Malcolm Gladwell — the freaky-haired author of smart, nonfiction bestsellers — tackles the challenge of identifying good teachers. (Don’t be fooled by the first part of the article, where Gladwell focuses on football and quarterbacks; it’s only a set up for the rest of the article.)

In examining the good-teacher question, Gladwell offers this:

Eric Hanushek, an economist at Stanford, estimates that the students of a very bad teacher will learn, on average, half a year’s worth of material in one school year. The students in the class of a very good teacher will learn a year and a half’s worth of material. That difference amounts to a year’s worth of learning in a single year. Teacher effects dwarf school effects: your child is actually better off in a “bad” school with an excellent teacher than in an excellent school with a bad teacher. Teacher effects are also much stronger than class-size effects. You’d have to cut the average class almost in half to get the same boost that you’d get if you switched from an average teacher to a teacher in the eighty-fifth percentile. And remember that a good teacher costs as much as an average one, whereas halving class size would require that you build twice as many classrooms and hire twice as many teachers.

Hanushek recently did a back-of-the-envelope calculation about what even a rudimentary focus on teacher quality could mean for the United States. If you rank the countries of the world in terms of the academic performance of their schoolchildren, the U.S. is just below average, half a standard deviation below a clump of relatively high-performing countries like Canada and Belgium. According to Hanushek, the U.S. could close that gap simply by replacing the bottom six per cent to ten per cent of public-school teachers with teachers of average quality. After years of worrying about issues like school funding levels, class size, and curriculum design, many reformers have come to the conclusion that nothing matters more than finding people with the potential to be great teachers.
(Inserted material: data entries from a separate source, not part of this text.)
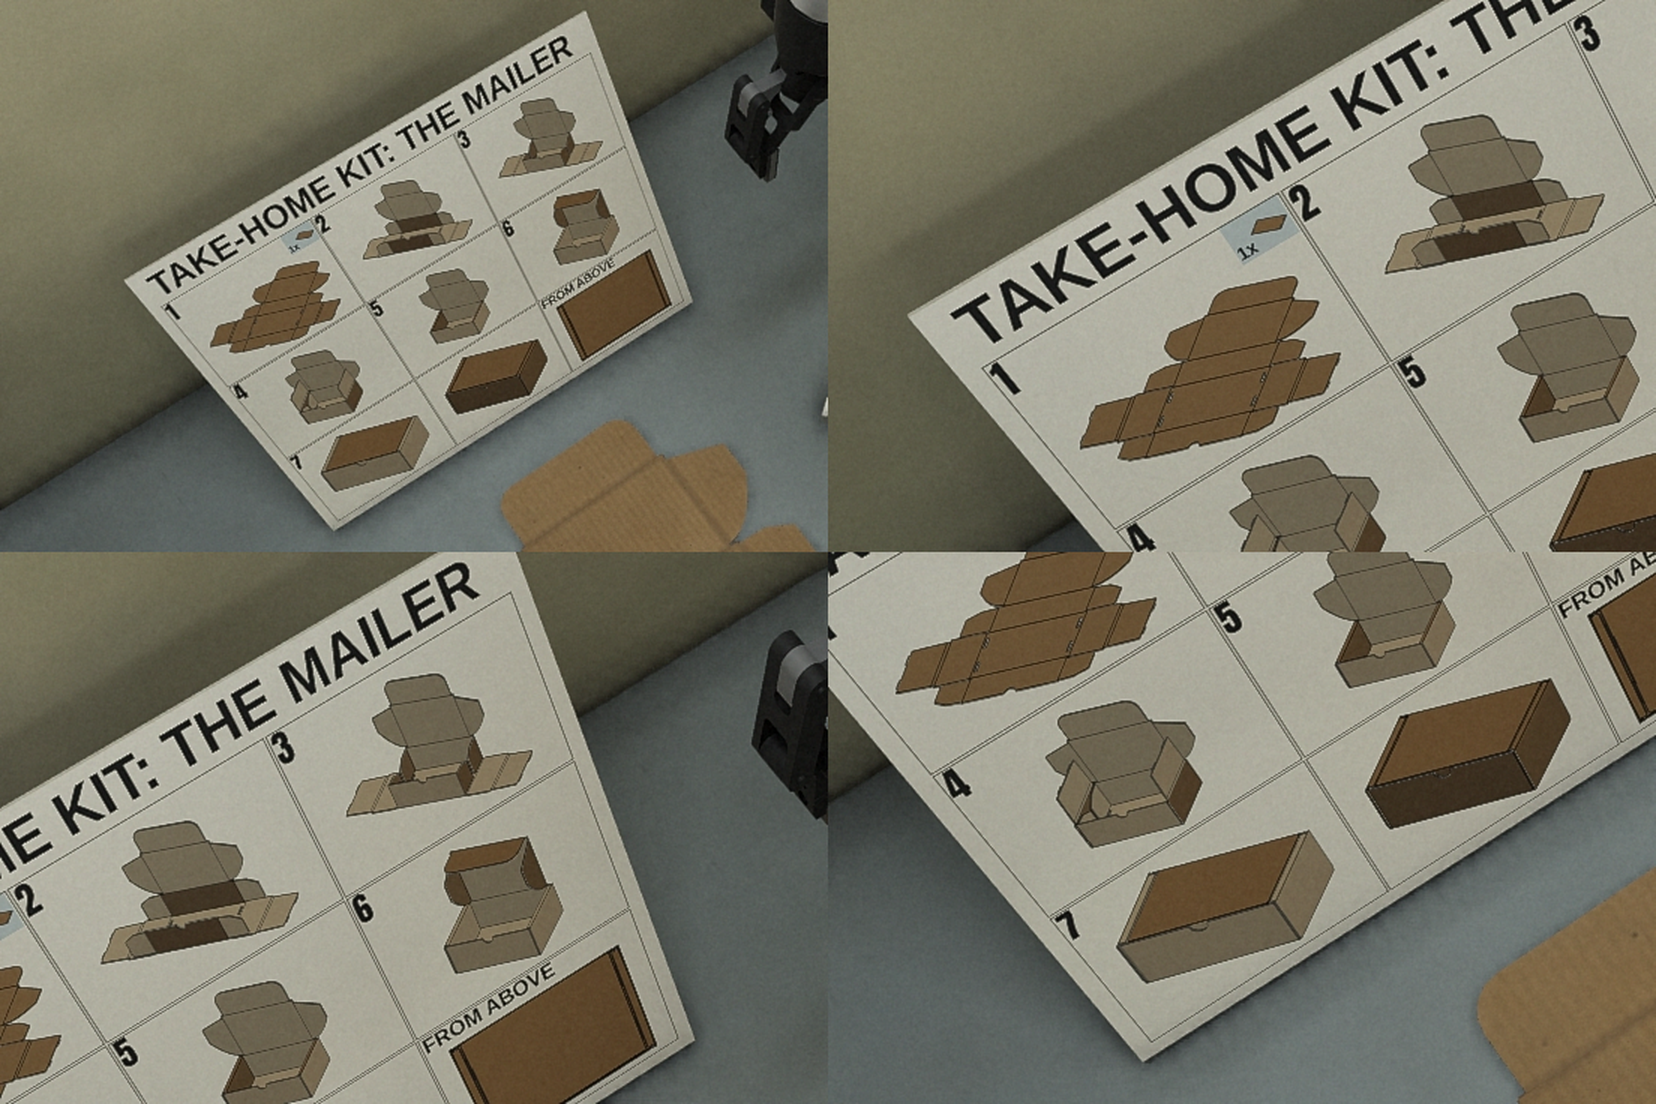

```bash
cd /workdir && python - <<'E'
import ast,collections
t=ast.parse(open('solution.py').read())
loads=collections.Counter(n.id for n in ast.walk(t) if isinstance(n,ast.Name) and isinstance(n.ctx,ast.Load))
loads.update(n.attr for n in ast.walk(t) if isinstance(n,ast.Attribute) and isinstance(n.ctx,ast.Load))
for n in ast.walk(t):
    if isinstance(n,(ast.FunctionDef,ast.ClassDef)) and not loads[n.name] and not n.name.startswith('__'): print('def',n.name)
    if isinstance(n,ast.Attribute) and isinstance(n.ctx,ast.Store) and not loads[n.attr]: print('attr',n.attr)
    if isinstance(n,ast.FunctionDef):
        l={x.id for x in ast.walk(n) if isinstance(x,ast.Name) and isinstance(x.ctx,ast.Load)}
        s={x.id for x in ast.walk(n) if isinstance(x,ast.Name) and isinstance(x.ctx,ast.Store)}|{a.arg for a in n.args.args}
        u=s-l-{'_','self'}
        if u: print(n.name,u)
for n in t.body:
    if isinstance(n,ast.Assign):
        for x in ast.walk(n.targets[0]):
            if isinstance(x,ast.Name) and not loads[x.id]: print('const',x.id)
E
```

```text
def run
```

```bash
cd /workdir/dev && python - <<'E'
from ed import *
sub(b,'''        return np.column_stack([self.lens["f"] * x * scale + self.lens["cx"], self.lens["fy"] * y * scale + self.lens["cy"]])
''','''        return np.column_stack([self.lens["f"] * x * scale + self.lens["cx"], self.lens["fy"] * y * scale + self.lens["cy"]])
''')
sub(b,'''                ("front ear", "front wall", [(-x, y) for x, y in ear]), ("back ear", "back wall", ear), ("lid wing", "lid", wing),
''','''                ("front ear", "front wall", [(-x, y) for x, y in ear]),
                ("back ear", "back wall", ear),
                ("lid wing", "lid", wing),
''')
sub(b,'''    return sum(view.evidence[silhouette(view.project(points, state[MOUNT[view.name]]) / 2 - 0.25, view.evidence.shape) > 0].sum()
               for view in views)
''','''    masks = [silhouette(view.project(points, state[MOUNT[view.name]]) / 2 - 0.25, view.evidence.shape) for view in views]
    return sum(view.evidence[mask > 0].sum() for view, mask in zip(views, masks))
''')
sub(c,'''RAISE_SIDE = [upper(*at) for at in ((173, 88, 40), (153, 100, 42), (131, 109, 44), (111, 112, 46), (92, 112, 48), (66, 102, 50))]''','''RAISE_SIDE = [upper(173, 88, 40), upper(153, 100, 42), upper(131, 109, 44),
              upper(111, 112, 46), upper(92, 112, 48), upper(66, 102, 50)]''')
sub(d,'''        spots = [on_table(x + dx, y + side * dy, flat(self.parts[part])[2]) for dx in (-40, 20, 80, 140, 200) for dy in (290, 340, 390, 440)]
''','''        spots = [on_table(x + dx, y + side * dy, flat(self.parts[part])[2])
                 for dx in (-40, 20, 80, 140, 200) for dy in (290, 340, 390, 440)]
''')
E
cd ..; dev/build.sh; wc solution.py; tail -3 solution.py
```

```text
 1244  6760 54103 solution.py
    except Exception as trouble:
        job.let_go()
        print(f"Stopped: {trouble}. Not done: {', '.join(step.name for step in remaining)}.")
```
Yet more proof that, if we want good schools, we must have good teachers. And to have good teachers, we must not only institute tough but fair teacher-performance standards, we must handsomely pay those who “make the grade.”

Teachers’ unions are often blamed for resisting efforts to link teacher pay to performance. That criticism may or may not be entirely fair. I’m not qualified to judge. What I am qualified to judge is what happens in highly competitive business settings, where I’ve worked and/or consulted for nearly 20 years. In these settings, the most successful companies do the best (and often most brutal) job of finding, training, promoting, and rewarding the best managers. While many will resist the notion, I tend to agree with the (indirect) suggestion in Gladwell’s article that we start treating schools like businesses and teachers like managers — including comparable pay for the best of the best.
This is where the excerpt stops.